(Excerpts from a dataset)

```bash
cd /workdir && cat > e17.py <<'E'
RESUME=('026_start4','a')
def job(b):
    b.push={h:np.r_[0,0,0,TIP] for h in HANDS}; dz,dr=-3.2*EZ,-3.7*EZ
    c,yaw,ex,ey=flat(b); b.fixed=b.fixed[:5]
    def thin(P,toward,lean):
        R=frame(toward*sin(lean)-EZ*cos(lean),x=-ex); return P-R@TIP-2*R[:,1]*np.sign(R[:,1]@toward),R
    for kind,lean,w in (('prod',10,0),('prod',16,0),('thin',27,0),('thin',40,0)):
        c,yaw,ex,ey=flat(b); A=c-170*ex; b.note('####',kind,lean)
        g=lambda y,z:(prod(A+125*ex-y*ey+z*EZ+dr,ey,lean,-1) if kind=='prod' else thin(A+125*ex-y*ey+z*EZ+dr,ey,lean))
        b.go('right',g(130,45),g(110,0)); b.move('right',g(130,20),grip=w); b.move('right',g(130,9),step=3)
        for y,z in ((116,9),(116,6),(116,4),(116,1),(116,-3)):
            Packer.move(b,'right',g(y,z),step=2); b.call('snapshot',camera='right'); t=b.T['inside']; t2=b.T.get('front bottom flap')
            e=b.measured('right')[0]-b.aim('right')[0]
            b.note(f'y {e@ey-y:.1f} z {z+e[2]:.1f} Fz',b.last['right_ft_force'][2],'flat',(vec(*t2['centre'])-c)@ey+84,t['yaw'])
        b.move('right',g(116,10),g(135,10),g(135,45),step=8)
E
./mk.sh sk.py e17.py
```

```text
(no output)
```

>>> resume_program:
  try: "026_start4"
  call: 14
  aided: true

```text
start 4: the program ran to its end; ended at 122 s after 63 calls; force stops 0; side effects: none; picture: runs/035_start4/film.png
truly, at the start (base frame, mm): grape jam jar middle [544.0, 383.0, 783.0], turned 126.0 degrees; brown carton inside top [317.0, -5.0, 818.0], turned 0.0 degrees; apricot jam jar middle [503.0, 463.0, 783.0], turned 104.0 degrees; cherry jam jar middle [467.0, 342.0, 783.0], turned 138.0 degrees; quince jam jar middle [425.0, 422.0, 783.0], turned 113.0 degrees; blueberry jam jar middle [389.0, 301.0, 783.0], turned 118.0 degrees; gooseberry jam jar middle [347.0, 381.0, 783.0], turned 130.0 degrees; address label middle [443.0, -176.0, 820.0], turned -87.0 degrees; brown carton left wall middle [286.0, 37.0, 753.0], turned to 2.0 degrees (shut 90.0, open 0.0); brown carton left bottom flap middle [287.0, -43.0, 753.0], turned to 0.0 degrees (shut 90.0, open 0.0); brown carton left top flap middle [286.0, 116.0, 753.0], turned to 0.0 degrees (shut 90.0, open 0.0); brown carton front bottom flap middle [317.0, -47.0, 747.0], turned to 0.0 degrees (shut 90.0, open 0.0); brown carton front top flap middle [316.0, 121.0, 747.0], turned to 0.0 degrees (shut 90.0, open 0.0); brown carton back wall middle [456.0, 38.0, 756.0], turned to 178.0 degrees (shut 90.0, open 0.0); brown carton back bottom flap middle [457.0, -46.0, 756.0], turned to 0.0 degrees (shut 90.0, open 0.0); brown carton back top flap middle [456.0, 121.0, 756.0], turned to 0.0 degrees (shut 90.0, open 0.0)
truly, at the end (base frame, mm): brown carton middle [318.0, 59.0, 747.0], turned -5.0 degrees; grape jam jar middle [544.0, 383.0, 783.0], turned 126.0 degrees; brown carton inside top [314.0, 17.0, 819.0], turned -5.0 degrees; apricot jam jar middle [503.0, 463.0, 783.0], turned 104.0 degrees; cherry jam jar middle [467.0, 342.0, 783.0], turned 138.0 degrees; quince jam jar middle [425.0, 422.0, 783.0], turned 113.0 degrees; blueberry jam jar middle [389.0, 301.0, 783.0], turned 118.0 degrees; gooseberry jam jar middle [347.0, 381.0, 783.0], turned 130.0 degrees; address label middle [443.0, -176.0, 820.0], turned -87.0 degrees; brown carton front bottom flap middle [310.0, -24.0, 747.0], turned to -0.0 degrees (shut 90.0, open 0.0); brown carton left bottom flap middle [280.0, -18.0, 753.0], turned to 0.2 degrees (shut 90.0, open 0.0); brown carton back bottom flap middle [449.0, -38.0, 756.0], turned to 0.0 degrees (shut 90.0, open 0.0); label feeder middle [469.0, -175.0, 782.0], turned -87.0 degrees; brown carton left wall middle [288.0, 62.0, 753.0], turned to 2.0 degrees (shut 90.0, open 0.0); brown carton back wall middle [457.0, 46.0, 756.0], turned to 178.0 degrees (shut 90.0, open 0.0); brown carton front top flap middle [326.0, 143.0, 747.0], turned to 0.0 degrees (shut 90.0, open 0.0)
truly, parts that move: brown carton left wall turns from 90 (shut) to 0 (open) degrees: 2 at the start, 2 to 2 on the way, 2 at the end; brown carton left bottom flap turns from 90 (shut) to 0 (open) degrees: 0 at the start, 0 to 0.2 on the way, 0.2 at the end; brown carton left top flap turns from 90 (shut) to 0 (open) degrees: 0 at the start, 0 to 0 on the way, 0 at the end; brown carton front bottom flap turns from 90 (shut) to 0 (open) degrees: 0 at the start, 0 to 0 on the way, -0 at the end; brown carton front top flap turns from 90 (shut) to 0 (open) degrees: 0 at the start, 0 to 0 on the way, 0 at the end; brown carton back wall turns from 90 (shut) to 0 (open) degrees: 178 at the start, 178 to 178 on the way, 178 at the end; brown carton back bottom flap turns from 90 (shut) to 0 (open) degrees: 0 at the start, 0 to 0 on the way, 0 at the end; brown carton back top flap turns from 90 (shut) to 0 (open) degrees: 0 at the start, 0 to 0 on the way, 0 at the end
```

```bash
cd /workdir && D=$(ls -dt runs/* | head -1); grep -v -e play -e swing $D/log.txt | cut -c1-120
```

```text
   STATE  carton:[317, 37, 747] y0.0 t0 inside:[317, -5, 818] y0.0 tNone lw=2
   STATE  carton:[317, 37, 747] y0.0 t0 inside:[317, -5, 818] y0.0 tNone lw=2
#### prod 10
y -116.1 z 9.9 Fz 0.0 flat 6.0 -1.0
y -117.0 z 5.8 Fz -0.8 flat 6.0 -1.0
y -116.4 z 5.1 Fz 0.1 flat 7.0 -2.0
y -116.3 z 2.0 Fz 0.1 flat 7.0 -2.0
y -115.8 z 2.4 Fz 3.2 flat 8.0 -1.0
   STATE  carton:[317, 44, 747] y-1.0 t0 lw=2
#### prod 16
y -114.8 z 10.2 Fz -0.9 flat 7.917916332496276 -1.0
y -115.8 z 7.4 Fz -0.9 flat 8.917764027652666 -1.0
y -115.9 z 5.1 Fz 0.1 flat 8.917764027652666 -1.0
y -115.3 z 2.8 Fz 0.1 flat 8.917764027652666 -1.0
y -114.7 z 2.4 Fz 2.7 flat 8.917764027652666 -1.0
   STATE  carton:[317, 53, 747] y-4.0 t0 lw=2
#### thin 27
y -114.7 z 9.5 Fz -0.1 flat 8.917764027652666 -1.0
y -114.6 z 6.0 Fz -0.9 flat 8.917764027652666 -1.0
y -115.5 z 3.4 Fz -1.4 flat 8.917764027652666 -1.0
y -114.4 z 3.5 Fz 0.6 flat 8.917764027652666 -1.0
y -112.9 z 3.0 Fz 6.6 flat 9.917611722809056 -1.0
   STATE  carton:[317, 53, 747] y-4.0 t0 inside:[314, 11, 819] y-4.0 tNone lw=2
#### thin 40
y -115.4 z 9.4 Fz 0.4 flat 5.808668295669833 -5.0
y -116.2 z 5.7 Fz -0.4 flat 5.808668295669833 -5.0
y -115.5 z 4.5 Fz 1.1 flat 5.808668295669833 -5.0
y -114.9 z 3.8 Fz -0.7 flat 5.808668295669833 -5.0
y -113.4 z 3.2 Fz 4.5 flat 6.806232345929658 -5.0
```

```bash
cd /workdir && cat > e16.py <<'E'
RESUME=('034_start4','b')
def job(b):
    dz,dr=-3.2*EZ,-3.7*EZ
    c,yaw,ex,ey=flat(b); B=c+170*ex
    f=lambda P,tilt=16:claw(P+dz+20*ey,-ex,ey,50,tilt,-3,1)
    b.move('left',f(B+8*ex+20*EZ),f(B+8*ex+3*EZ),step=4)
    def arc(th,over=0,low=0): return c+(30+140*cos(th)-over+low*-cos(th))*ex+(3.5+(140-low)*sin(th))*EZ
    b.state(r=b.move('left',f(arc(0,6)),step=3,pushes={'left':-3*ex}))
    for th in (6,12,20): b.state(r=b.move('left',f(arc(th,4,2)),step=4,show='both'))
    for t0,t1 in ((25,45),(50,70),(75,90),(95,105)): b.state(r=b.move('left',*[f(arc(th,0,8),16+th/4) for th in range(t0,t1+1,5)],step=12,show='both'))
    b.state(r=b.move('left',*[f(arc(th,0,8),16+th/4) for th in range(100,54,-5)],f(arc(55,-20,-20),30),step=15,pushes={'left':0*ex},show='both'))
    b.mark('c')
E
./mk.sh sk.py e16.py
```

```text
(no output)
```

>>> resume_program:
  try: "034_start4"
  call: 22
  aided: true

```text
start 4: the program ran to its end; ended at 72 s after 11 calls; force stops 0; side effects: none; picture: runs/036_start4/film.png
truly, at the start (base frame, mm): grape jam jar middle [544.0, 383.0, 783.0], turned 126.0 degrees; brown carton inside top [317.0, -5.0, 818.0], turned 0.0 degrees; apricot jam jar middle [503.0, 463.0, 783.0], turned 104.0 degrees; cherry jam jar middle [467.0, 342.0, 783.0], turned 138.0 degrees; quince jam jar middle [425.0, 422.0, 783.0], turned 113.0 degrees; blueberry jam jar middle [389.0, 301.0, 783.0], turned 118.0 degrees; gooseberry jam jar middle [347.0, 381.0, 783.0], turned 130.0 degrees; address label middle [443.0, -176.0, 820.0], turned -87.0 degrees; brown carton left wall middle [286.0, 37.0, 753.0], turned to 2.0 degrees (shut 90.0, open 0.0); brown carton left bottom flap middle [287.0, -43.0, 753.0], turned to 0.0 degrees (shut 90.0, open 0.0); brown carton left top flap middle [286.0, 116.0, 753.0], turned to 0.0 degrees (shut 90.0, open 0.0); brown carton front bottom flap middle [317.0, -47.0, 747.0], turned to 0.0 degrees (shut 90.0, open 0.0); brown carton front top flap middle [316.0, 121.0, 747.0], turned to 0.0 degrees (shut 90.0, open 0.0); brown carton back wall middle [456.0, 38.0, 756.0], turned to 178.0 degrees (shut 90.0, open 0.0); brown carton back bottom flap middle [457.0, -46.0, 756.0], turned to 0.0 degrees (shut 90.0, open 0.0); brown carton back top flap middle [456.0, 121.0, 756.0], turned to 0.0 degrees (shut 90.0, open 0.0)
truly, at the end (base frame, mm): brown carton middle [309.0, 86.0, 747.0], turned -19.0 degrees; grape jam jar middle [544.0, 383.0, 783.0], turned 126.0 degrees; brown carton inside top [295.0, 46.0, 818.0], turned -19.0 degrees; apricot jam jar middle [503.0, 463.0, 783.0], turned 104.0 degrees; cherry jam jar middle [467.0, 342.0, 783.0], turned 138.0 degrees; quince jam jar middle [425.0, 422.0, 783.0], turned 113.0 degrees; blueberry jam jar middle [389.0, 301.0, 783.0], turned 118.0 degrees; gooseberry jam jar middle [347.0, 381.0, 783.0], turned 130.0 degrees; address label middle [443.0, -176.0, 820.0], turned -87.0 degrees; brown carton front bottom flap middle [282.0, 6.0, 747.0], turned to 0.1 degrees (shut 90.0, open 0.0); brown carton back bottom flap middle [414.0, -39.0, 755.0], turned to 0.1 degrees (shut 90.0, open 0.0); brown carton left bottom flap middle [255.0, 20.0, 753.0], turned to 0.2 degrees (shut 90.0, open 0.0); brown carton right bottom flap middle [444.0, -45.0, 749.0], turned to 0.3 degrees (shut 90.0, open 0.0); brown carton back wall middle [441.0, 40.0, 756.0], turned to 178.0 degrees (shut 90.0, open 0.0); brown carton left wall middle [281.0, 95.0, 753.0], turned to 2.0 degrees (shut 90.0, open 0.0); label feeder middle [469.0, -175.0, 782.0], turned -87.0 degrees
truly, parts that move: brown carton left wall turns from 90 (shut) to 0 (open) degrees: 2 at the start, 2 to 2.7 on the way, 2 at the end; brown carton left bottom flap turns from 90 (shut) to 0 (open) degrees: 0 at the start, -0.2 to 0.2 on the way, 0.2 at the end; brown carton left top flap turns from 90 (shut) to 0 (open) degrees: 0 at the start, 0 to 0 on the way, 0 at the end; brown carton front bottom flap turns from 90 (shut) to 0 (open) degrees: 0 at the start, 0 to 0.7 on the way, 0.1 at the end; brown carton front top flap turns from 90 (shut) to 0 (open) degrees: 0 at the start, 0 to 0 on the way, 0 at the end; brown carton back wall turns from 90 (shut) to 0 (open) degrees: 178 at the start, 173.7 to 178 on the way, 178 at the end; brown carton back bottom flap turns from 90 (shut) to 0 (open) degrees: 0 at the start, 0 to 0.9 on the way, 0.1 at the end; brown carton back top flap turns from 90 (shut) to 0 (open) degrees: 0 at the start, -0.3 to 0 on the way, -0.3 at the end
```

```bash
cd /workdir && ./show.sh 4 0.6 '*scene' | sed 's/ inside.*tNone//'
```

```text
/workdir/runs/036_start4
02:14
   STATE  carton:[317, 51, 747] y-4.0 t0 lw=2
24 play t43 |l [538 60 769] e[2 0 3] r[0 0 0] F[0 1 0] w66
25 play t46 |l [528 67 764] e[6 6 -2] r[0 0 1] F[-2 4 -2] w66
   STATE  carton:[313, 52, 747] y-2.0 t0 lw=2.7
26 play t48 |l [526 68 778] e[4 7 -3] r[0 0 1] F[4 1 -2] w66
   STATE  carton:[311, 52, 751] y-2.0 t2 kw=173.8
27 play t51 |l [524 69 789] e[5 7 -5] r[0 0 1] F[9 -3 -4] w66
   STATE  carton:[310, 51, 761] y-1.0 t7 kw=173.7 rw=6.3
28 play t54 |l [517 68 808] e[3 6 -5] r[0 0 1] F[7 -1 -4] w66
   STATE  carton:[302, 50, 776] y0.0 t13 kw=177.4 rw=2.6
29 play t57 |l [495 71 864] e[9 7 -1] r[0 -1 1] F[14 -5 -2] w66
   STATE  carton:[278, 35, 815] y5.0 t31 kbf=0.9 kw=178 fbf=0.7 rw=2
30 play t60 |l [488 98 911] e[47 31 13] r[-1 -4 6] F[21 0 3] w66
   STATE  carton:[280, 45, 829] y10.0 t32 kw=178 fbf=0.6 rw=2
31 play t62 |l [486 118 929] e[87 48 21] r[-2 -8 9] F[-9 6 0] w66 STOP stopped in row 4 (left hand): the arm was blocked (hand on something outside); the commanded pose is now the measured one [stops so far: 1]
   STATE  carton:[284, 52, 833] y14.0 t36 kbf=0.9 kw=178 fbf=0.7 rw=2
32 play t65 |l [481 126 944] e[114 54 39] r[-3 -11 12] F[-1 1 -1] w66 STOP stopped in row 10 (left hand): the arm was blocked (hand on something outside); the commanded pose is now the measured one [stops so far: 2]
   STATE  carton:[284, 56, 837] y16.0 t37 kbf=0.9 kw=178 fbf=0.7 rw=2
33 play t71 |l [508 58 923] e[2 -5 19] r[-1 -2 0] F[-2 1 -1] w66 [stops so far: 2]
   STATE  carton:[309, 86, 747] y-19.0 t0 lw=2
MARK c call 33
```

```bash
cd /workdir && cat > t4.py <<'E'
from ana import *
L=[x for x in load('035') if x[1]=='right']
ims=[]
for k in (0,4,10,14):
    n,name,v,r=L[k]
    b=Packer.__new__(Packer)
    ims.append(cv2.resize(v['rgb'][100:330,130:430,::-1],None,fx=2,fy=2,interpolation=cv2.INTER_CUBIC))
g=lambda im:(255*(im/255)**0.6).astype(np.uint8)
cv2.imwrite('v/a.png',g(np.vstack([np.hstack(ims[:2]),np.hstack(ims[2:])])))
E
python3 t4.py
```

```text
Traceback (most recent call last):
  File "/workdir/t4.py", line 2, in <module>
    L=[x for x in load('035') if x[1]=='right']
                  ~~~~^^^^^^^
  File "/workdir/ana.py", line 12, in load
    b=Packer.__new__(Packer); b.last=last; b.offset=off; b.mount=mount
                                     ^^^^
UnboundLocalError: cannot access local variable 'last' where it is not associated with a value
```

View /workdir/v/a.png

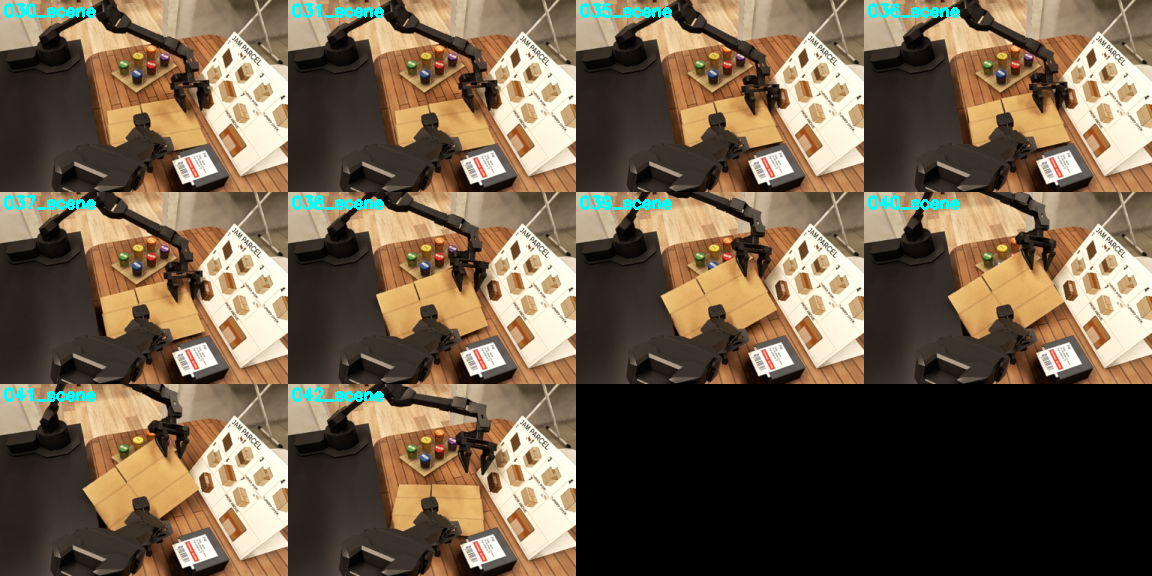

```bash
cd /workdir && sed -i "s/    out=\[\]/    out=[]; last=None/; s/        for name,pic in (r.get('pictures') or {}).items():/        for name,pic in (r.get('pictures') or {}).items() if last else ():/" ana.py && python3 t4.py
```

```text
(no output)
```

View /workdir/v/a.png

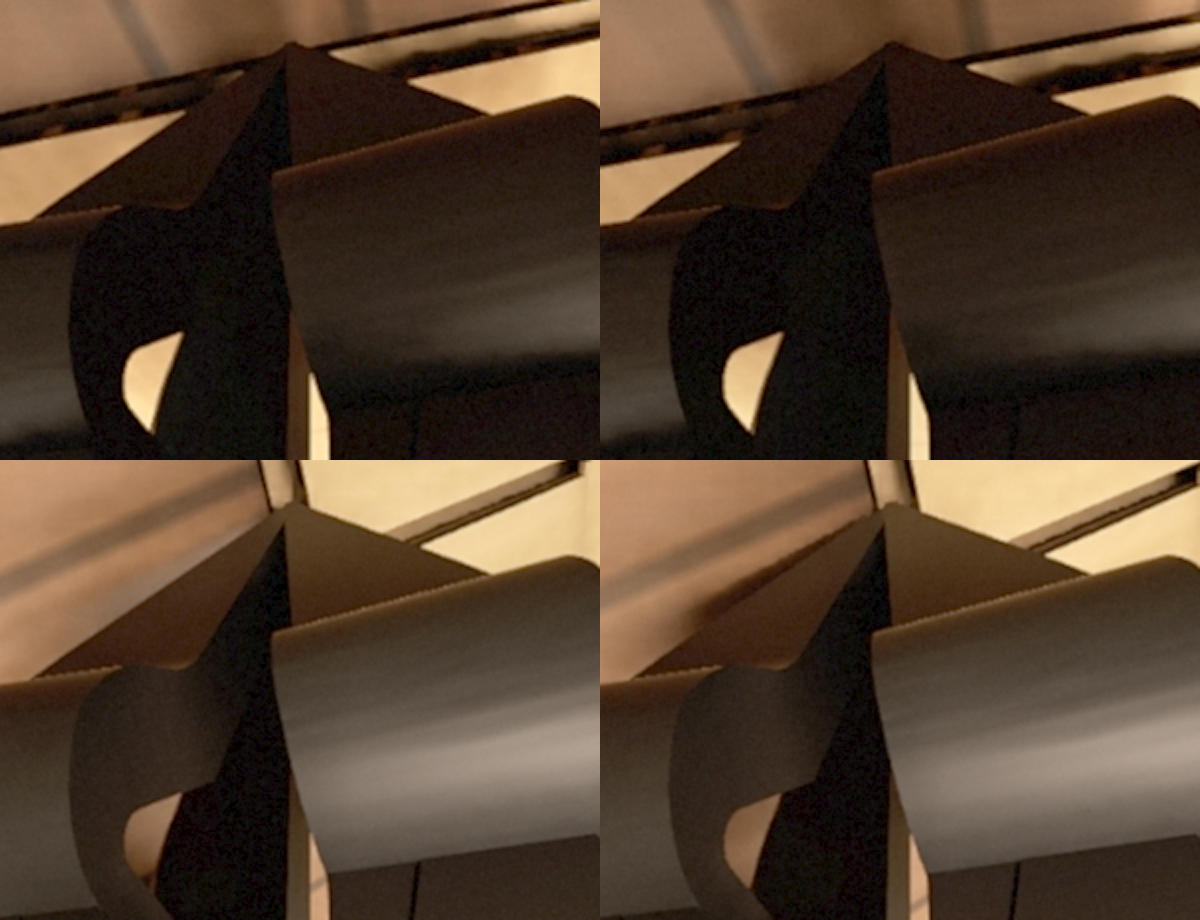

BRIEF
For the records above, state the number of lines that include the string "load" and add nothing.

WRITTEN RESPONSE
3